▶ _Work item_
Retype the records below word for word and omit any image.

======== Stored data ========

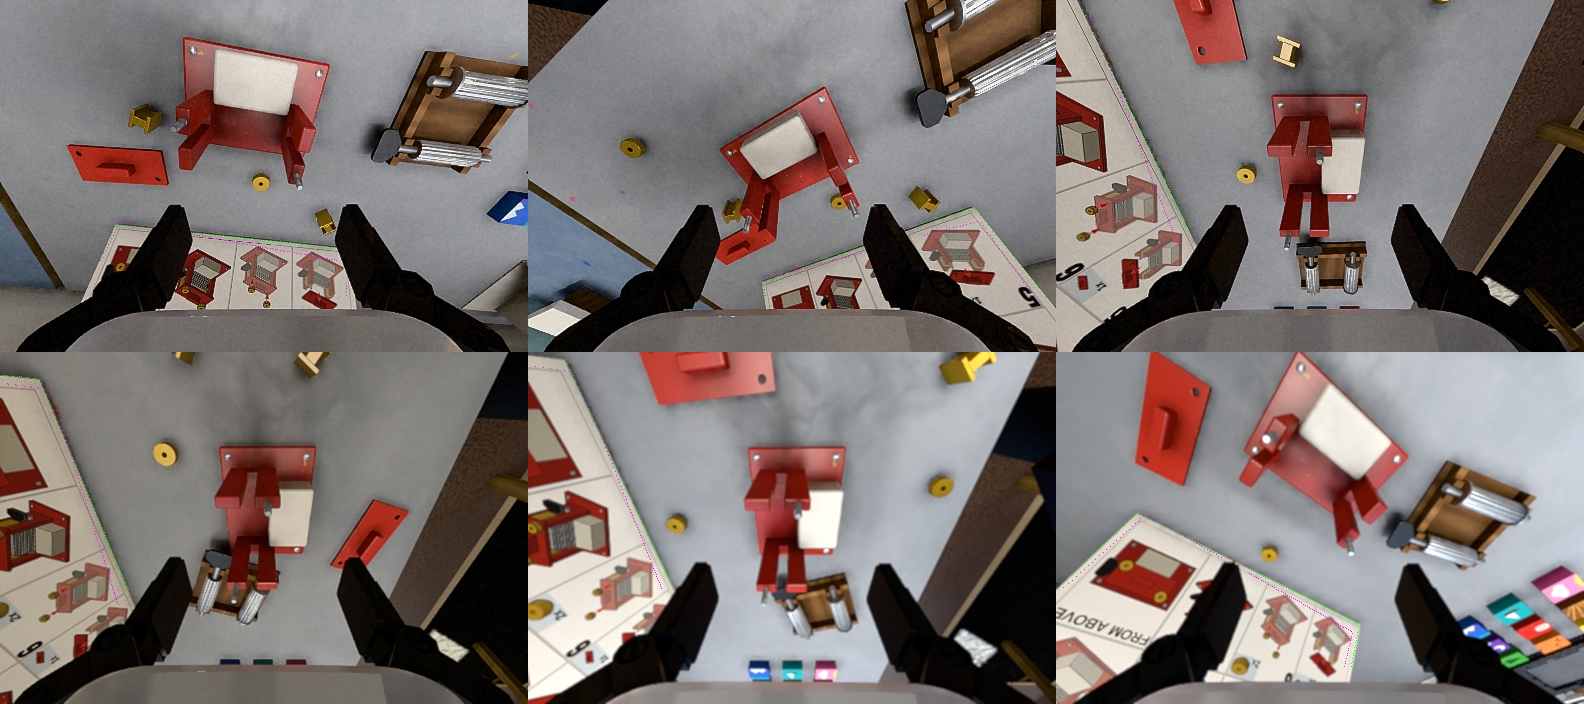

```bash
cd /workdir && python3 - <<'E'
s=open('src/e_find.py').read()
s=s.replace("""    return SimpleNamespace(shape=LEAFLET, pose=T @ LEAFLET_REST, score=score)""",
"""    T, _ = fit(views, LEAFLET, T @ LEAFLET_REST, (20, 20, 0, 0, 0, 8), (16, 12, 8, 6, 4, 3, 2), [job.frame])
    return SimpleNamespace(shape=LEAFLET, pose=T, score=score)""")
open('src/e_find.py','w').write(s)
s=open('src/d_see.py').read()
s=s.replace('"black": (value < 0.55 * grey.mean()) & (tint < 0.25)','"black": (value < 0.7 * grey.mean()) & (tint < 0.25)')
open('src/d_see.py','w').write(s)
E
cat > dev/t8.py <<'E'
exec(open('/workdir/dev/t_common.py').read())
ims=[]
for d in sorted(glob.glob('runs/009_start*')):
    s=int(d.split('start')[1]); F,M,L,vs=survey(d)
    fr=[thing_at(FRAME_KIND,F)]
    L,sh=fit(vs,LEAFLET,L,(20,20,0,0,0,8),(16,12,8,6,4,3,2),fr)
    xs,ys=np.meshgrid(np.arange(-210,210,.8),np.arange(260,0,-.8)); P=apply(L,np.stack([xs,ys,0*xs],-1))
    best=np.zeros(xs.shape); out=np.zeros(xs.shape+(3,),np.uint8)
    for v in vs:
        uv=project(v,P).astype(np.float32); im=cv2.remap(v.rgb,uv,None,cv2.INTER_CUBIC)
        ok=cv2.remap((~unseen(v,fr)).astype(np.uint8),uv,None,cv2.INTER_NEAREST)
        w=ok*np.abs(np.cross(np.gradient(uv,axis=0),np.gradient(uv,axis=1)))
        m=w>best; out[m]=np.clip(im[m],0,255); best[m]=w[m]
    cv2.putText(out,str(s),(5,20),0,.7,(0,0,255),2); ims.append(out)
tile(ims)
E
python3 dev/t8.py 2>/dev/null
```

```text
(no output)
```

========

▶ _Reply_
```bash
cd /workdir && python3 - <<'E'
s=open('src/e_find.py').read()
s=s.replace("""    return SimpleNamespace(shape=LEAFLET, pose=T @ LEAFLET_REST, score=score)""",
"""    T, _ = fit(views, LEAFLET, T @ LEAFLET_REST, (20, 20, 0, 0, 0, 8), (16, 12, 8, 6, 4, 3, 2), [job.frame])
    return SimpleNamespace(shape=LEAFLET, pose=T, score=score)""")
open('src/e_find.py','w').write(s)
s=open('src/d_see.py').read()
s=s.replace('"black": (value < 0.55 * grey.mean()) & (tint < 0.25)','"black": (value < 0.7 * grey.mean()) & (tint < 0.25)')
open('src/d_see.py','w').write(s)
E
cat > dev/t8.py <<'E'
exec(open('/workdir/dev/t_common.py').read())
ims=[]
for d in sorted(glob.glob('runs/009_start*')):
    s=int(d.split('start')[1]); F,M,L,vs=survey(d)
    fr=[thing_at(FRAME_KIND,F)]
    L,sh=fit(vs,LEAFLET,L,(20,20,0,0,0,8),(16,12,8,6,4,3,2),fr)
    xs,ys=np.meshgrid(np.arange(-210,210,.8),np.arange(260,0,-.8)); P=apply(L,np.stack([xs,ys,0*xs],-1))
    best=np.zeros(xs.shape); out=np.zeros(xs.shape+(3,),np.uint8)
    for v in vs:
        uv=project(v,P).astype(np.float32); im=cv2.remap(v.rgb,uv,None,cv2.INTER_CUBIC)
        ok=cv2.remap((~unseen(v,fr)).astype(np.uint8),uv,None,cv2.INTER_NEAREST)
        w=ok*np.abs(np.cross(np.gradient(uv,axis=0),np.gradient(uv,axis=1)))
        m=w>best; out[m]=np.clip(im[m],0,255); best[m]=w[m]
    cv2.putText(out,str(s),(5,20),0,.7,(0,0,255),2); ims.append(out)
tile(ims)
E
python3 dev/t8.py 2>/dev/null
```

```text
(no output)
```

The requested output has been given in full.